Americans, who in some areas of the country have seen the value of their homes double in the last five years, may suffer price declines within the next two years.
"We certainly have not bottomed out yet," Tom Stevens, president of the National Association of Realtors, said to a Senate committee accessing the risks to the economy from a possible collapse in housing. "Prices will continue to decline."
The four-member industry panel testifying before a joint hearing of Senate banking subcommittees agreed that states with the biggest increases in prices over the last couple of years — including Florida, California, and Nevada — were more at risk for declines.
Still, the 56 percent surge in home values nationally over the last five years increased the odds that prices would drop overall, panel members said.
"The scope [of the gains] does cause some concern," said Richard Brown, chief economist at the Federal Deposit Insurance Corp. (FDIC). "It's really unprecedented."
While the evolving housing slowdown will depress economic growth though the middle of 2007, it probably won't be severe enough to push the country into a recession, said David Seiders, chief economist at the National Association of Home Builders.
Other areas of the economy — including business investment, exports and commercial construction — are likely to soften the blow from a drop in residential building, Seiders said.
Unlike previous declines in home prices that were preceded by recessions, it won't take a contraction this time around to push down overheated areas, said Patrick Lawler, chief economist at the Office of Federal Housing Enterprise Oversight (OFHEO).
"The exceptional size of some of the recent increases could make them vulnerable without a recession, especially if interest rates continue to rise," Lawler said.

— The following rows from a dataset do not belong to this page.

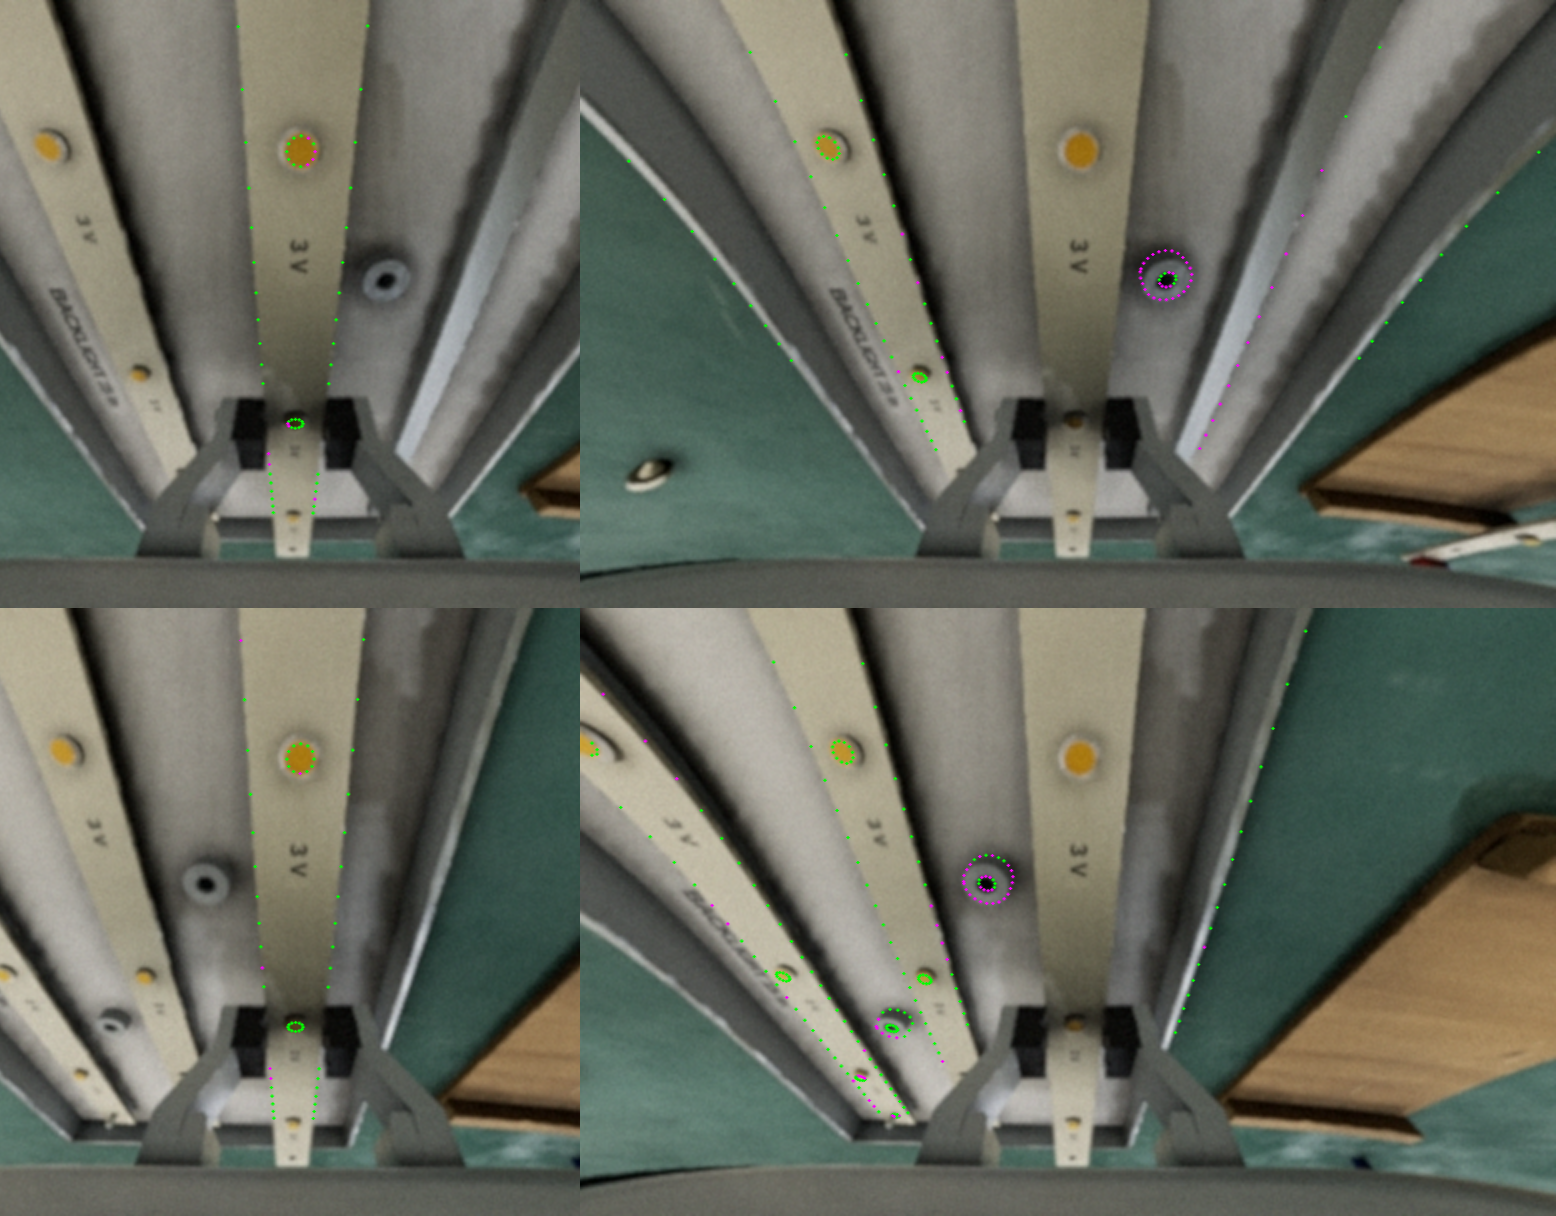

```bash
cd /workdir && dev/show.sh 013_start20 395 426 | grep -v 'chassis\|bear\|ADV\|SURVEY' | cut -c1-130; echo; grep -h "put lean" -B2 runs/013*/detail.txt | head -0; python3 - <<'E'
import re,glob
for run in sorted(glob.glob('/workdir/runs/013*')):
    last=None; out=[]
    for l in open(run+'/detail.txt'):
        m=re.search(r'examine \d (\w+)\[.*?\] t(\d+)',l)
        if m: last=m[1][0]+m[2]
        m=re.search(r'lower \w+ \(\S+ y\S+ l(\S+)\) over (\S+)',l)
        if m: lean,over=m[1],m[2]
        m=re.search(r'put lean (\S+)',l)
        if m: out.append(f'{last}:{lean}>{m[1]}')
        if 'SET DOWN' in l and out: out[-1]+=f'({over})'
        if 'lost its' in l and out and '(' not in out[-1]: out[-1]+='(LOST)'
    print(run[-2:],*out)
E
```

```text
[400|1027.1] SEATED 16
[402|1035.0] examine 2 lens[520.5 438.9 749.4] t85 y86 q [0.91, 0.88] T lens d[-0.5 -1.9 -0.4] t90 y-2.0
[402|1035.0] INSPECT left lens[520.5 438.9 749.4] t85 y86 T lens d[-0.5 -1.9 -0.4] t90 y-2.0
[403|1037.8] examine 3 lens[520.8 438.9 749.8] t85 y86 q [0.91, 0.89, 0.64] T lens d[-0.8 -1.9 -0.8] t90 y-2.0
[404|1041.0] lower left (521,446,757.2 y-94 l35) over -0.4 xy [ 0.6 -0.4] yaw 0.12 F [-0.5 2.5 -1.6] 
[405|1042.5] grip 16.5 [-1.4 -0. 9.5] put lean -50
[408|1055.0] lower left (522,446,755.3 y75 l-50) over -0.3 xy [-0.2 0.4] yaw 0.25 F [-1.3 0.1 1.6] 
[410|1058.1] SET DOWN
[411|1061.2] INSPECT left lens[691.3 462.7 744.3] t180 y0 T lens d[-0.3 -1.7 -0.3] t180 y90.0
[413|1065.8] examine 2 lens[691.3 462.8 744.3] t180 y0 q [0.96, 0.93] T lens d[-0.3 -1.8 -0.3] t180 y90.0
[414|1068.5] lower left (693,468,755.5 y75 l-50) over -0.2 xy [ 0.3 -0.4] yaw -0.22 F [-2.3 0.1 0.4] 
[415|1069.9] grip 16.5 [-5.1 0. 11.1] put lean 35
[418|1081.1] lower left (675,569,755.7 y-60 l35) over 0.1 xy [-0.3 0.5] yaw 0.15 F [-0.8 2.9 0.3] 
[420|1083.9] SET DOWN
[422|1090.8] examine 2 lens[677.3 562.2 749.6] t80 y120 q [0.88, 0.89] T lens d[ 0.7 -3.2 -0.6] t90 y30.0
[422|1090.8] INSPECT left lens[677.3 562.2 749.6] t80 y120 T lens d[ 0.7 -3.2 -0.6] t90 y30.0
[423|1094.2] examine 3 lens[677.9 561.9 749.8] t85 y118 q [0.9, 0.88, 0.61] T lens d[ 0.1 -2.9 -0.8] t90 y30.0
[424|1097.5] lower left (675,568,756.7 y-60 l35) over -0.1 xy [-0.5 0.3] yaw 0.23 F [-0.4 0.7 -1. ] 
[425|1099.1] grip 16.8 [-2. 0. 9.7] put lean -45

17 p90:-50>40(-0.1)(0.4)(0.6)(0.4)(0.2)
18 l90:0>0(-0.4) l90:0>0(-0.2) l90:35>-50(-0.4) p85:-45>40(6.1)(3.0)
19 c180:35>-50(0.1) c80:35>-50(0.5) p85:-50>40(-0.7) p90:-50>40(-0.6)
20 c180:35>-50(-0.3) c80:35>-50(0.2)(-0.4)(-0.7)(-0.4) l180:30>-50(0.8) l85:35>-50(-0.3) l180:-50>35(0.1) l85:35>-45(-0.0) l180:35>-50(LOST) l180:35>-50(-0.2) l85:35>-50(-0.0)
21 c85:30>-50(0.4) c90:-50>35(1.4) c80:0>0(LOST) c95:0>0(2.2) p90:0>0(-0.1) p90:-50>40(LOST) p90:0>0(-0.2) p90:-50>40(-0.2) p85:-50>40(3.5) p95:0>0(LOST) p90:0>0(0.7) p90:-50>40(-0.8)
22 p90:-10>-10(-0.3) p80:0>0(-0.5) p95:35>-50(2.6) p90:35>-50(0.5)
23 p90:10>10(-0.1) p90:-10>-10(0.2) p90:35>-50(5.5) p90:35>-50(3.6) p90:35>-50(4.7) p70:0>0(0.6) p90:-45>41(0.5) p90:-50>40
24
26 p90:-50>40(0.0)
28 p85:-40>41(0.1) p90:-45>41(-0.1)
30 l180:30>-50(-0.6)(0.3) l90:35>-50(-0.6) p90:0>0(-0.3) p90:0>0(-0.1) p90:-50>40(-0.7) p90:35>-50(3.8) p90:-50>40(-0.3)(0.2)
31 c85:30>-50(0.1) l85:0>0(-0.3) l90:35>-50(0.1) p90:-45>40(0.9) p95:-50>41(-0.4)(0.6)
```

While OFHEO'S statistics show home prices during the five-year boom increased 56 percent nationally, five states and the District of Columbia had triple-digit gains. Home prices in Washington, D.C., surged 120 percent, followed by a 113 percent jump in Florida, a 112 percent increase in California and a 105 percent rise in Nevada.
OFHEO'S home-price gauge, considered one of the most reliable because it tracks sales of the same house, rose in the second quarter at the slowest pace in seven years, the federal government regulator reported last week.
The measure rose an average of 1.17 percent during the period, compared with 3.65 percent growth in the second quarter of 2005.
The deceleration was the biggest since the agency began keeping records in 1975.
Asked by Sen. Jack Reed, D-R.I., if he agreed with some forecasts that prices as measured by OFHEO would drop 3 percent in the next year, Lawler said it was "certainly something that could happen and is a matter of concern for us."
So far, most economists agree the decline has been gradual. The Mortgage Bankers Association reported Wednesday that mortgage applications rose to the highest level in more than three months after a recent decline in borrowing costs spurred home buying.
The group's gauge of purchases increased to a nine-week high.